Jakarta-hariandialog.co.id-Otoritas Jasa Keuangan (OJK) memastikan kesiapannya melakukan tugas dan fungsi pengawasan Aset Keuangan Digital dan menyambut peralihan pengawasan Aset Kripto melalui penerbitan Peraturan OJK Nomor 27 Tahun 2024 tentang Penyelenggaraan Perdagangan Aset Keuangan Digital Termasuk Aset Kripto (POJK 27/2024).
POJK 27/2024 ini tindak lanjut atas amanat Undang-Undang Nomor 4 Tahun 2023 tentang Pengembangan dan Penguatan Sektor Keuangan (UU P2SK). Melalui POJK 27/2024, OJK mengatur dan mengawasi penyelenggaraan Inovasi Teknologi Sektor Keuangan (ITSK) dan aset keuangan digital termasuk aset kripto.

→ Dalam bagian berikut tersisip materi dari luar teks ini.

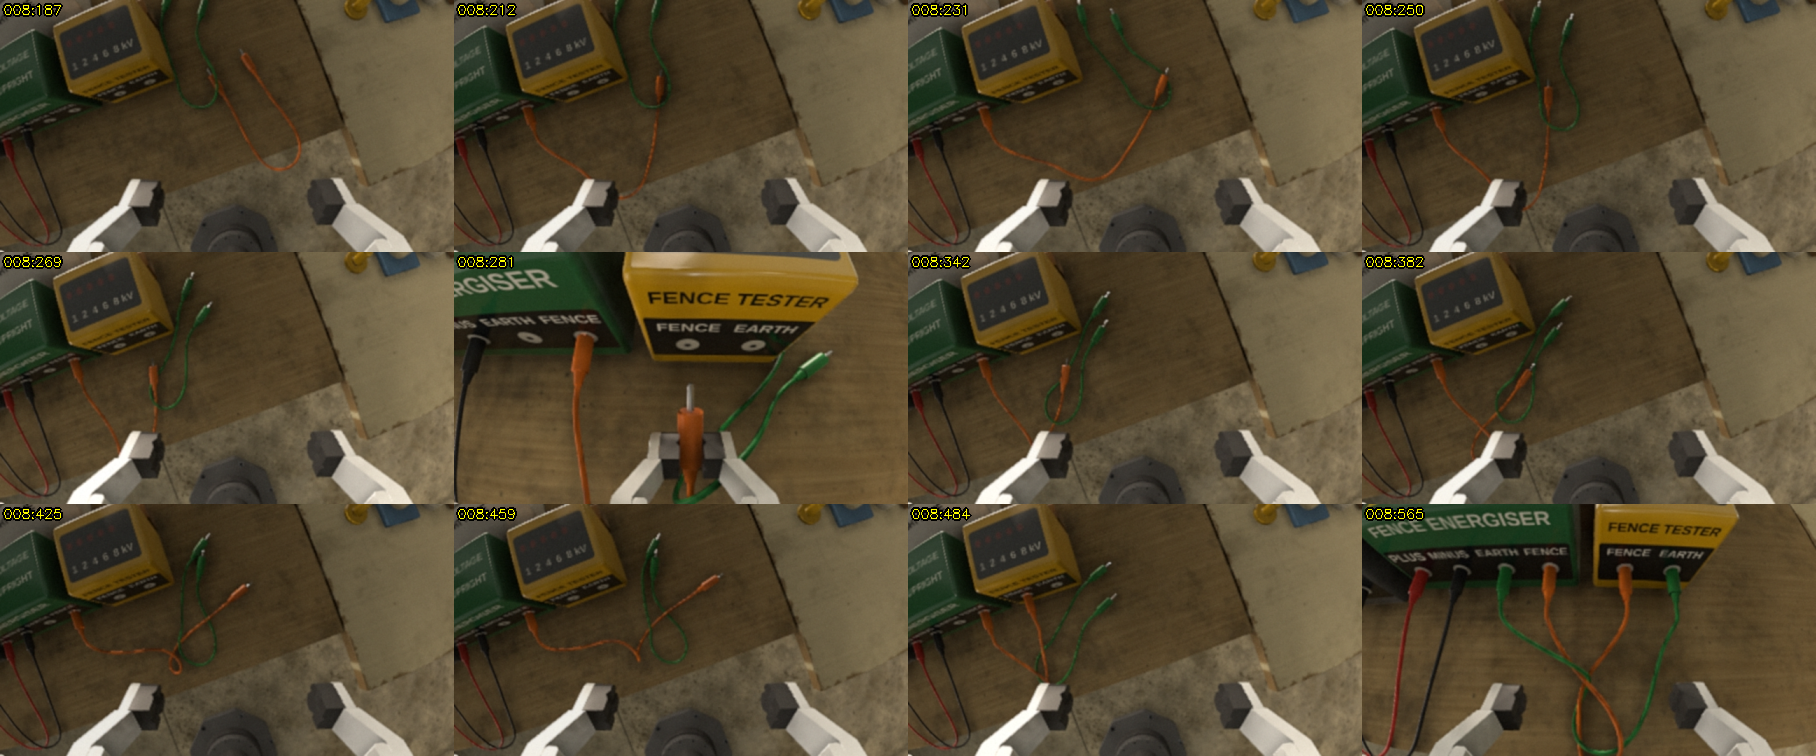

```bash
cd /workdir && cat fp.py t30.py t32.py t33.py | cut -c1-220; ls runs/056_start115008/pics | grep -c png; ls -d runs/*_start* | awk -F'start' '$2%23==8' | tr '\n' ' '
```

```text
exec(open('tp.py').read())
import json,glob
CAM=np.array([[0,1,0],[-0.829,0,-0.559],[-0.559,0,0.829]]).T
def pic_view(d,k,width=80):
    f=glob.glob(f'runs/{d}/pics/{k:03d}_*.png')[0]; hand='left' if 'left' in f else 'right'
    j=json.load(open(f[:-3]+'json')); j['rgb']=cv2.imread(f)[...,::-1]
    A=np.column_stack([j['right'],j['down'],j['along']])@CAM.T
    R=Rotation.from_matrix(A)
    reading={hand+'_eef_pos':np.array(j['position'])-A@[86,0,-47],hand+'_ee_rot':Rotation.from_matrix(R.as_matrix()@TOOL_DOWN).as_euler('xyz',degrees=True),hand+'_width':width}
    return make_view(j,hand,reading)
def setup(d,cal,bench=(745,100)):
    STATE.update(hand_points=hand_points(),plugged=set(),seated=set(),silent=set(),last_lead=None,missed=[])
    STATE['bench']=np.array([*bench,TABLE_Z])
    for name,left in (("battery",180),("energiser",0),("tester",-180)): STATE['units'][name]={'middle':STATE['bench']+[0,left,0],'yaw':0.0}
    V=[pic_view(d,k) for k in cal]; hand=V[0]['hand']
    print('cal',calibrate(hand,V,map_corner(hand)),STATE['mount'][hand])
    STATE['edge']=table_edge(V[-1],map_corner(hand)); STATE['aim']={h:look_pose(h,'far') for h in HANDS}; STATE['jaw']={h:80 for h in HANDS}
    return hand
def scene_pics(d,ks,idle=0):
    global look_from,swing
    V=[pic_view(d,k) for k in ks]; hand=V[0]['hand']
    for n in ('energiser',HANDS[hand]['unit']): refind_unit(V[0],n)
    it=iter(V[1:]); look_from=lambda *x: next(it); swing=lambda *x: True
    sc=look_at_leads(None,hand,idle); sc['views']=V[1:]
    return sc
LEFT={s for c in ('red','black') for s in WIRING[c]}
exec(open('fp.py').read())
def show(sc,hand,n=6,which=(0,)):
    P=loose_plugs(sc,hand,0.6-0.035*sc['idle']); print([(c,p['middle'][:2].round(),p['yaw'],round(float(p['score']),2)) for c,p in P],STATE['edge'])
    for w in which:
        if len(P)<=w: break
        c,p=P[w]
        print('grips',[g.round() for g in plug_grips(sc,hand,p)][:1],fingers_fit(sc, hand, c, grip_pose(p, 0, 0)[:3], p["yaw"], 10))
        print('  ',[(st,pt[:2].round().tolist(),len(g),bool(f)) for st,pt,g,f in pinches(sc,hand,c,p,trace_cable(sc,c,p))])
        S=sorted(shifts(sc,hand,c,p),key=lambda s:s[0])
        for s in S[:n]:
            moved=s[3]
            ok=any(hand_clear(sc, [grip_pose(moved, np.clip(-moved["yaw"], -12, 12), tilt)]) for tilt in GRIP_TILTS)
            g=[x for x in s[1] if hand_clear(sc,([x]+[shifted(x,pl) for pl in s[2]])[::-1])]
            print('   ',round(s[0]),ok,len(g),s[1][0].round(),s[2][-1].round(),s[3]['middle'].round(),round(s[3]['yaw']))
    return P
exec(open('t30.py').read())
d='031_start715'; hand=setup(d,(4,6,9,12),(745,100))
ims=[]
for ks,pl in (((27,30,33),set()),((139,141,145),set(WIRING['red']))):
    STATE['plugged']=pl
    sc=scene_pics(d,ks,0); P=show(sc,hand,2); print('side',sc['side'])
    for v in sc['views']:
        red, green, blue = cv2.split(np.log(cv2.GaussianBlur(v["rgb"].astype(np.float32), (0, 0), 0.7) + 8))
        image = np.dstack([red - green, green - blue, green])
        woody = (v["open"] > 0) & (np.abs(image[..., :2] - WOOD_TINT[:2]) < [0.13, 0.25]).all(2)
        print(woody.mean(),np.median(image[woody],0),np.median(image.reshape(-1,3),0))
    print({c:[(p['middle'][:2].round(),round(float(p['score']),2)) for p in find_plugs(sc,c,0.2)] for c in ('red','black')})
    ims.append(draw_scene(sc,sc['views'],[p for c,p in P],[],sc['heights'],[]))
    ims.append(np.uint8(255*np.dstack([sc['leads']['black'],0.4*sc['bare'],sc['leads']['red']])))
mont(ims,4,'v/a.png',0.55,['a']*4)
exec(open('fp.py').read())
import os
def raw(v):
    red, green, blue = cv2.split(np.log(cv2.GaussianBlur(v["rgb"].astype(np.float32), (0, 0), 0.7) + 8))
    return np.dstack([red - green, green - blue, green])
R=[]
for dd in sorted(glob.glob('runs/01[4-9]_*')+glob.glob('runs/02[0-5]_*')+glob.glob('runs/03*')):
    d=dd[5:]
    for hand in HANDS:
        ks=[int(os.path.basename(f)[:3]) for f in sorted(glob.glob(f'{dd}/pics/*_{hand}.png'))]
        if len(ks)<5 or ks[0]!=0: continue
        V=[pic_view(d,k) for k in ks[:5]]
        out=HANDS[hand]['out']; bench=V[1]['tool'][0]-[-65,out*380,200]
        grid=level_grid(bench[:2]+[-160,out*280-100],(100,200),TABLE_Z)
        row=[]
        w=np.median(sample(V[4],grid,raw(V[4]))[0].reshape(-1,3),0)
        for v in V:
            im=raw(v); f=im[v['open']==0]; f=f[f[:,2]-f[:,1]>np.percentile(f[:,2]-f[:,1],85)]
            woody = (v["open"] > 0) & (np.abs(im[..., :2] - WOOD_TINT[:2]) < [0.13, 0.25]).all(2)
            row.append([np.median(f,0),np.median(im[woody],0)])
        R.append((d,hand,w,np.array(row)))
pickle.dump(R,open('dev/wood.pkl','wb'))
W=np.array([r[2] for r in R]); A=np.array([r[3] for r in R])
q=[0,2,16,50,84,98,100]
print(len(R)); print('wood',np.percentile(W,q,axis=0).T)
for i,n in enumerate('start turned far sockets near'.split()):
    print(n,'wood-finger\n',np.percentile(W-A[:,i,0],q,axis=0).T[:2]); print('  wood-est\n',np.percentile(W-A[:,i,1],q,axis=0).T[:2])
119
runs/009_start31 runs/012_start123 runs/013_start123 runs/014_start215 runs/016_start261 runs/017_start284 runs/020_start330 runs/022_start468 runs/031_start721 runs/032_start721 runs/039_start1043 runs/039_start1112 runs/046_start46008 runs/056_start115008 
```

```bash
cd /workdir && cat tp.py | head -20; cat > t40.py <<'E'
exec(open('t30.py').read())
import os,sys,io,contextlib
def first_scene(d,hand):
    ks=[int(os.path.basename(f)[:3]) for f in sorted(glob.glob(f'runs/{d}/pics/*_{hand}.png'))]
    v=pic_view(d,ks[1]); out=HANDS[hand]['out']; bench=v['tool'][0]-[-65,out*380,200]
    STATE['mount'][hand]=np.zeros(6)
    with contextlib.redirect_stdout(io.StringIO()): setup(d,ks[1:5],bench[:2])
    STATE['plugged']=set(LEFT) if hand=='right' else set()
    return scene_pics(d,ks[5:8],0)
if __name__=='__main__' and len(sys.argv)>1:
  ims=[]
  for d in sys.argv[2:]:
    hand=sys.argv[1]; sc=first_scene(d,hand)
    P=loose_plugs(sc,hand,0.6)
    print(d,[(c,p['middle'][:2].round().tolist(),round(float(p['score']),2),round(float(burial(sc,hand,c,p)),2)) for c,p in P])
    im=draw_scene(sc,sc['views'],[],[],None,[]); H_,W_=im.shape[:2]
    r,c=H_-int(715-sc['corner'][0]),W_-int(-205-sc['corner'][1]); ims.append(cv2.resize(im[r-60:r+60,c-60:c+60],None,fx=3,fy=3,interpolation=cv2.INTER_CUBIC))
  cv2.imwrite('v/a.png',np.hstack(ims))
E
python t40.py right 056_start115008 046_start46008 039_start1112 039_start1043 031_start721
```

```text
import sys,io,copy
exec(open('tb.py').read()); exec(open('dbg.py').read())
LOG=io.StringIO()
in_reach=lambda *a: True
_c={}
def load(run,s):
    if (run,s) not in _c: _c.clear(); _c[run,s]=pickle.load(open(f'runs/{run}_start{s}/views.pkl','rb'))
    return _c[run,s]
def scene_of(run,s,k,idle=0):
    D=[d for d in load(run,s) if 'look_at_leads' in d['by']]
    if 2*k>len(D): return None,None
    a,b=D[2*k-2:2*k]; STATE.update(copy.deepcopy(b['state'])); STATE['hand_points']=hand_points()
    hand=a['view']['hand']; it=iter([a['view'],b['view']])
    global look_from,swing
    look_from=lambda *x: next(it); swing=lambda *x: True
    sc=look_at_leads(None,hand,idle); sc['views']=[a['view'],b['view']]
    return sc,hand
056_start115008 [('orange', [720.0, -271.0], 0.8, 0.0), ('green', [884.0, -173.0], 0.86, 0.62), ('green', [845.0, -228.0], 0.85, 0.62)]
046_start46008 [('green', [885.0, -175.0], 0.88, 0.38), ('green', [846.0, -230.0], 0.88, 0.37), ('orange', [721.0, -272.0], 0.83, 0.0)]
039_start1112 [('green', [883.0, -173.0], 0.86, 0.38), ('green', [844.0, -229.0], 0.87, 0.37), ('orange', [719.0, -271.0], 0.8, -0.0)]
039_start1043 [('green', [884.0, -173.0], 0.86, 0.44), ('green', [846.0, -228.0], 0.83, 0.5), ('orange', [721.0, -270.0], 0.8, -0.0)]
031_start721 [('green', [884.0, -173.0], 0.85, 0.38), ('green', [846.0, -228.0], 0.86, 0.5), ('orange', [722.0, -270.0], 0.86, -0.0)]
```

Menghadapi transisi tugas dan fungsi pengawasan aset kripto dari Bappebti, OJK menyusun strategi menjadi tiga fase transisi. Fase Pertama adalah soft landing pada awal masa peralihan. Kemudian, fase kedua adalah fase penguatan dan fase Ketiga yang merupakan fase pengembangan.
Untuk mendukung peralihan tugas yang lancar, baik, dan aman pada fase pertama, OJK menerbitkan POJK 27/2024 yang mengadopsi Peraturan Bappebti dengan berbagai penyempurnaan yang diperlukan berdasarkan standar best practices dan pengaturan di sektor jasa keuangan.
POJK 27/2024 ini dimaksudkan untuk memastikan bahwa Penyelenggara Perdagangan Aset Keuangan Digital melakukan perdagangan Aset Keuangan secara teratur, wajar, transparan, dan efisien memastikan penerapan tata kelola, manajemen risiko, integritas pasar, keamanan sistem informasi dan siber, pencegahan pencucian uang, tetap memperhatikan pelindungan konsumen.POJK ini menetapkan kewajiban memperoleh status izin Penyelenggara Aset Keuangan Digital serta penyampaian pelaporan berkala dan insidental.
OJK mengimbau konsumen dan calon konsumen Aset Keuangan Digital termasuk Aset Kripto memiliki pemahaman baik terkait risiko aset keuangan digital sebagai pertimbangan melakukan transaksi aset keuangan digital. Selain itu, dibutuhkan peran aktif Penyelenggara Perdagangan Aset Keuangan Digital meningkatkan literasi konsumen.
OJK berkomitmen terus mengawal perkembangan dan penguatan penyelenggaraan perdagangan Aset Keuangan Digital tetap menjaga stabilitas sektor keuangan dan pelindungan konsumen dengan bukti nyata melalui penerbitan POJK 27/2024 ini.